Member Reviews

I had wanted to read Mary South's debut collection of stories since first hearing about the US edition, and was delighted to discover the book had found a UK publisher. What I'd read about Forgotten – such as the blurb, which says the stories involve people attempting 'to use technology to escape their uncontrollable feelings of grief or rage or despair' – had given me the impression it would be near-future soft science fiction in the vein of Alexander Weinstein. The opening story seems to have been chosen to underscore that positioning: 'Keith Prime' is narrated by a nurse who must ensure her wards, a group of clones named Keith, are safely kept sedated until their organs are harvested. However, it isn't necessarily typical of the collection.

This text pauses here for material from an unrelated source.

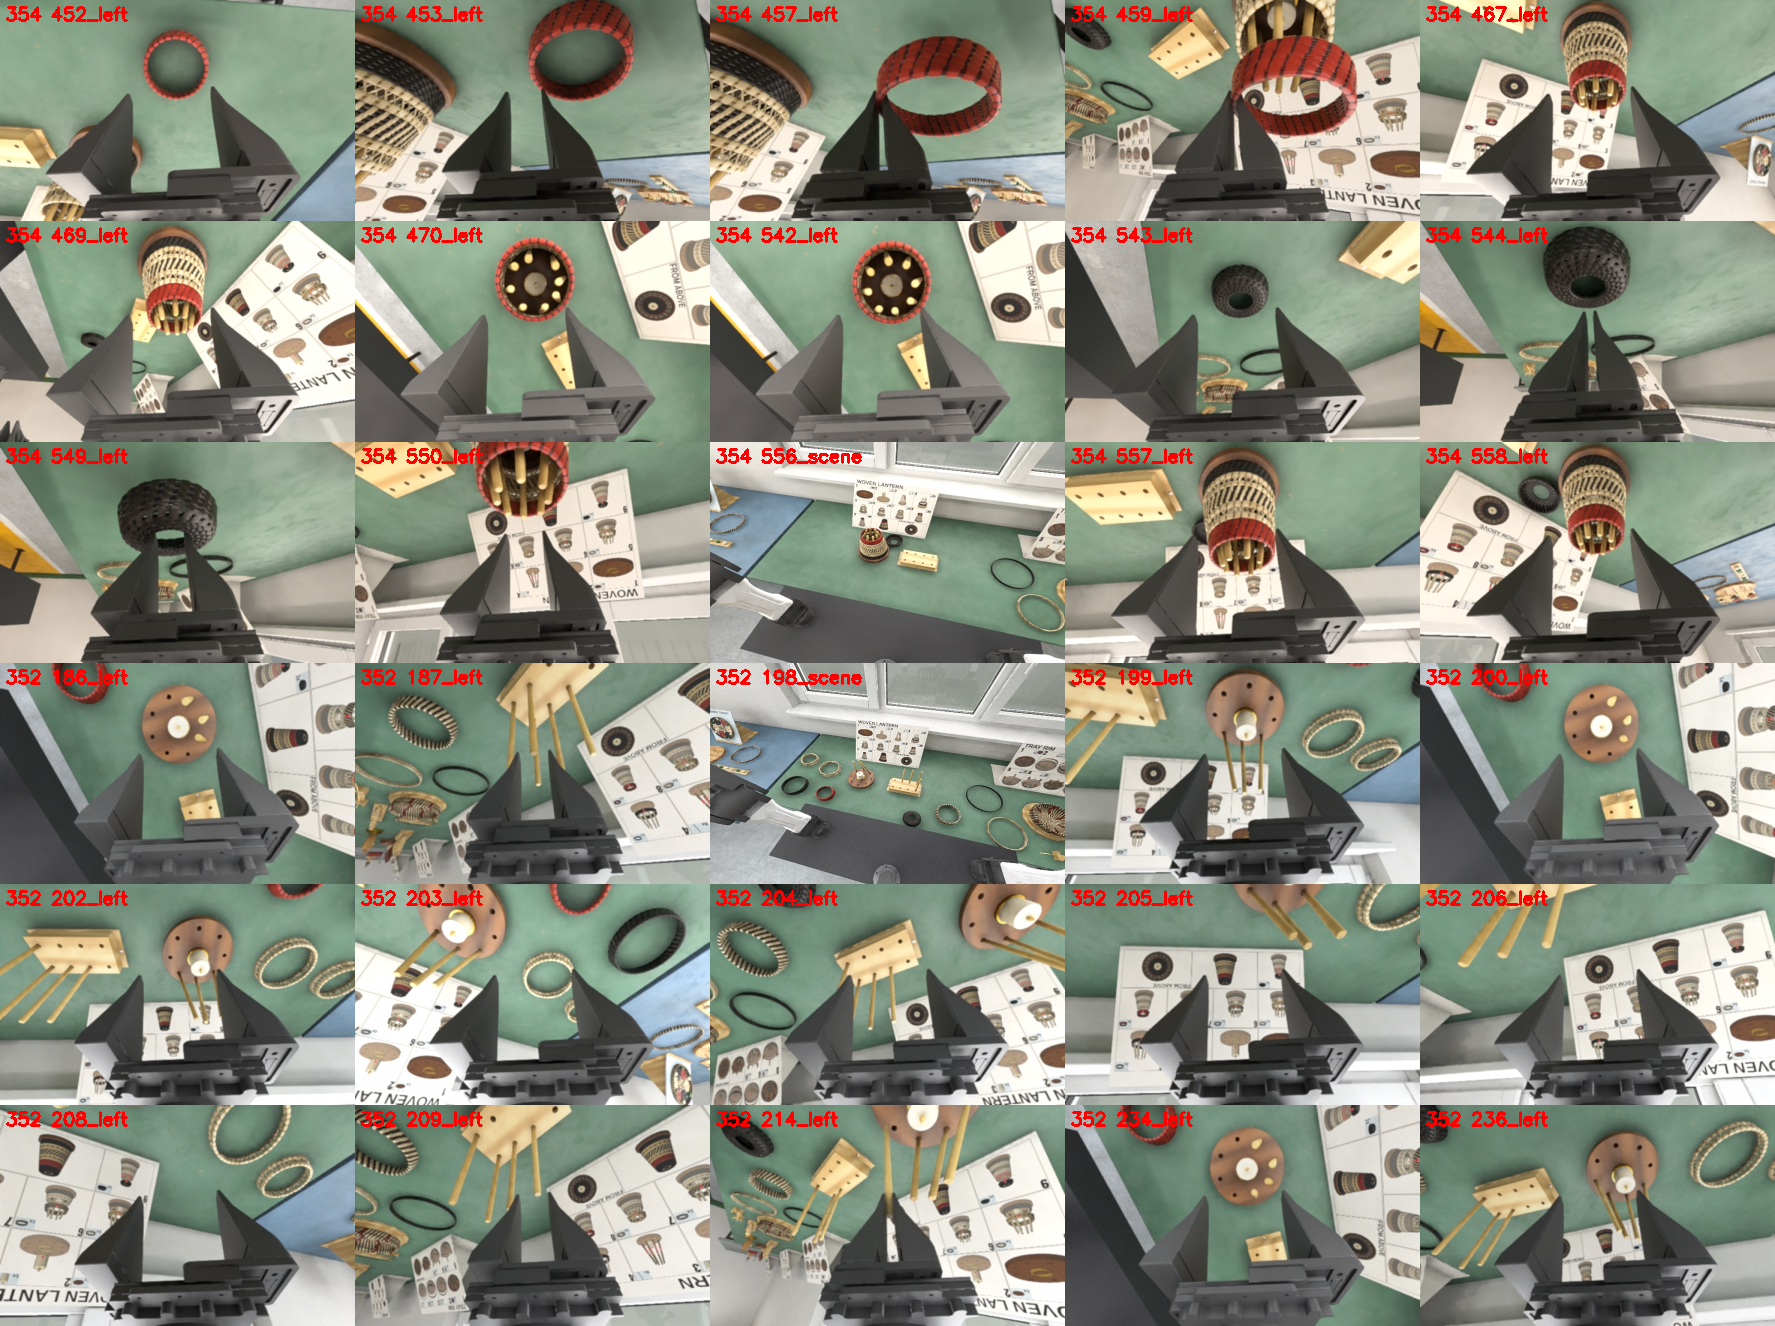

I'd compare South's work to Xuan Juliana Wang, Lauren Holmes, Jen George and Kristen Roupenian. She's good at unnerving, offputting premises – if not quite body horror, then certainly bodily squeamishness, as in 'The Promised Hostel', where the narrator is one of a group of adult men who take turns breastfeeding from a woman called Maddy. Some are so up-to-the-minute that the concepts might sound a little too calculated: in the title story, a content moderator stalks her rapist online; 'To Save the Universe, We Must Also Save Ourselves' uses the members of an online fan forum as a kind of Greek chorus. Both, however, are razor-sharp. The latter, especially, is a really smart way to portray the way pop culture icons are built up, torn down and dehumanised.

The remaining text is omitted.